Optimum Design Of Water Networks Using A Micro Software Based Genetic Algorithms Multiobjective
Edwin Pino, Franz Condori, Luis Alfaro, Angely Valle
Tuesday 30 june 2015
12:39 - 12:42h
at Europe 1 & 2 (level 0)
Themes: (T) Water engineering, (ST) Computational methods, Poster pitches
Parallel session: Poster pitches: 5E. Engineering - Computional
The water distribution networks make a system that seeks to bring water to each user and according to their use. The infrastructure required to accomplish this objective requires a significant financial investment, thus providing the optimal design of these networks is very important. Not only the economic aspect is paramount, besides him there are aspects such as the hydraulic behavior referred to pressures and minimum speeds, the availability of pipelines, water quality, the distribution of demand, network reliability, system operation, complicated making a comprehensive analysis that may lead to an optimal design. The solution to the optimization problem of a water network problem is a NP-HARD combinatorial called, which means it is not possible to use a deterministic method to solve it, but the solution requires special methodologies that making use a reasonable computational processing time allows obtain a configuration that meets the constraints diameters (such as velocity and pressure) and obtain acceptable values in the objectives sought (such as the search for lower cost and higher reliability).
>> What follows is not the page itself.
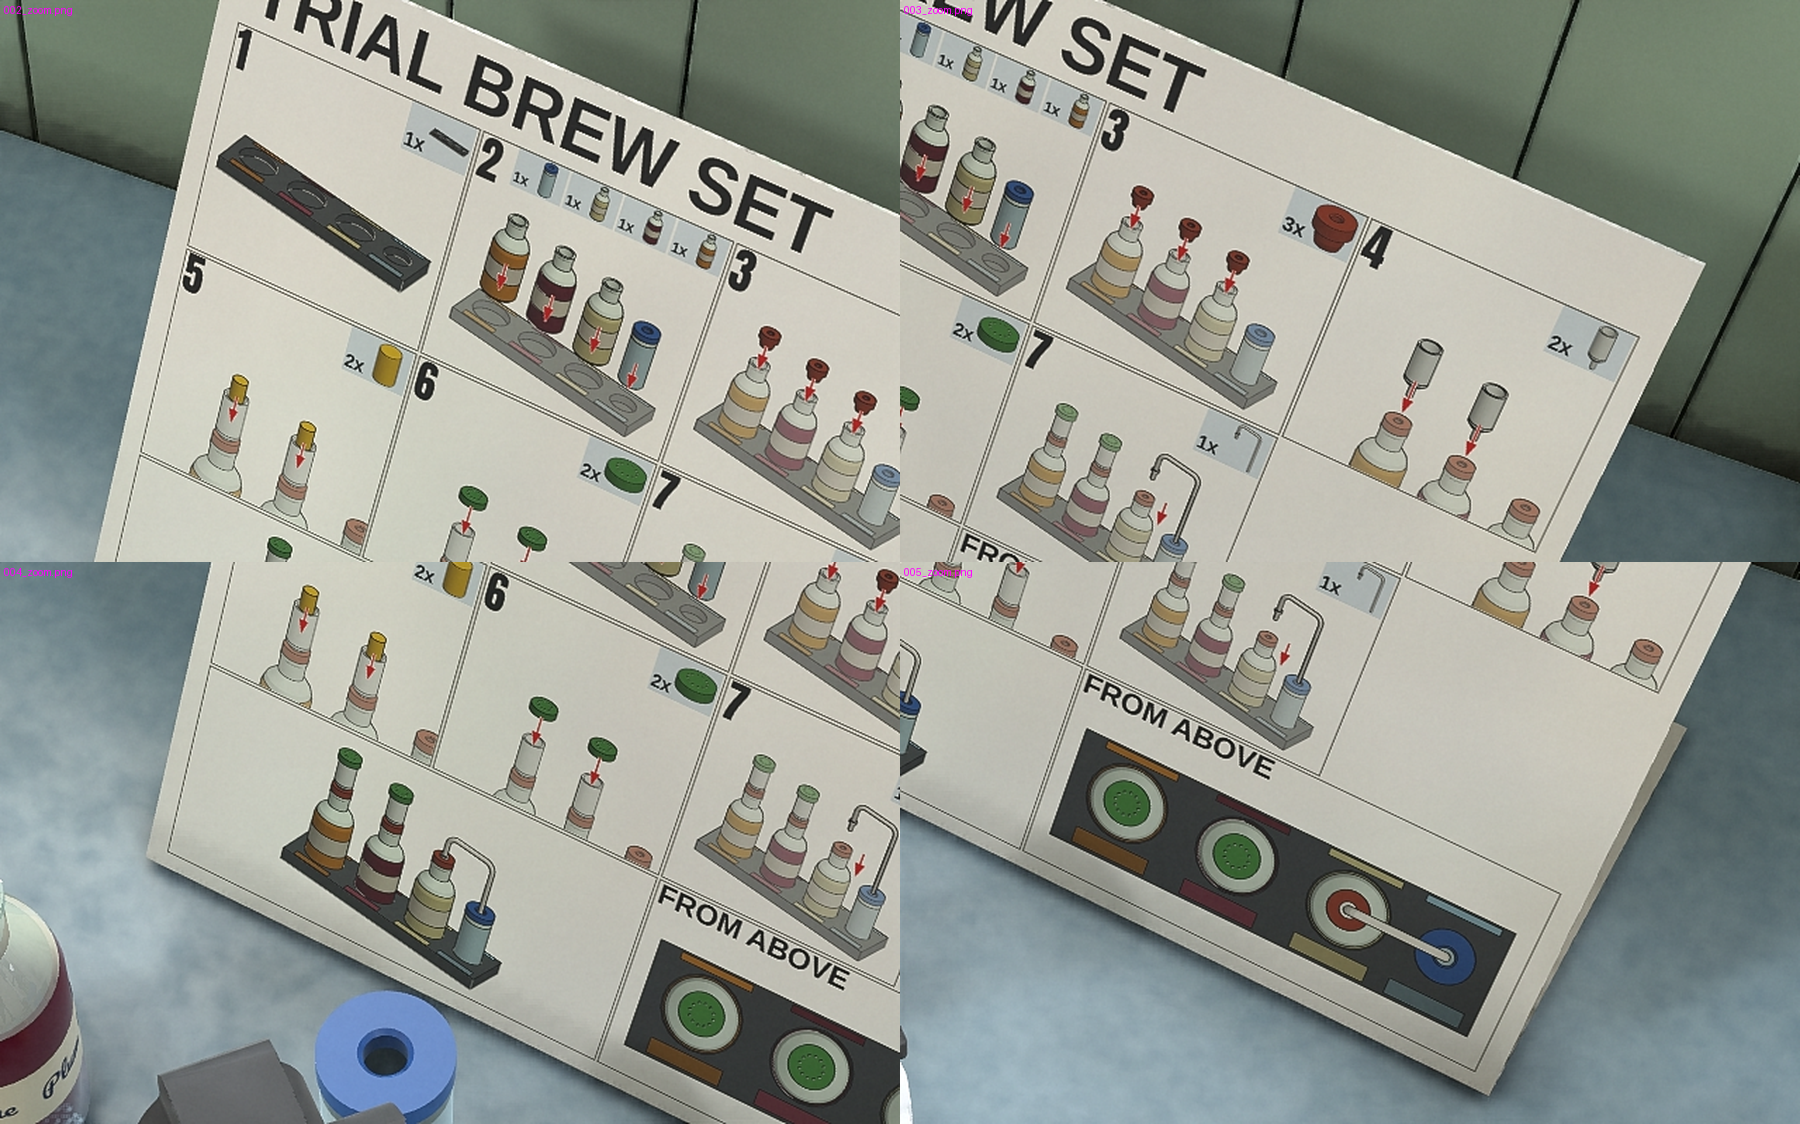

The use of genetic algorithms can solve this kind of NP-HARD combinatorial problems, obtaining the optimization of a water network. For optimal set of solutions, was developed a computer program which is based on the use of a Micro Multi-objective Genetic Algorithm, proposed by Toscano and Coello (2001), adapted to the application of water distribution networks, which was developed seeks to fulfill in addition to economic constraints, also meet under Peruvian law, pressure and speed limits. The computer program has been developed in the MATLAB programming language. Finally proceeded to check the effectiveness of the algorithm proposed in the Hanoi network (Fujiwara and Khang). This is a network that has a single source; with 3 basic circuits, 31 nodes, a reservoir and 34 tubes. The nodes are located at the same elevation and are not considered minor losses in pipes.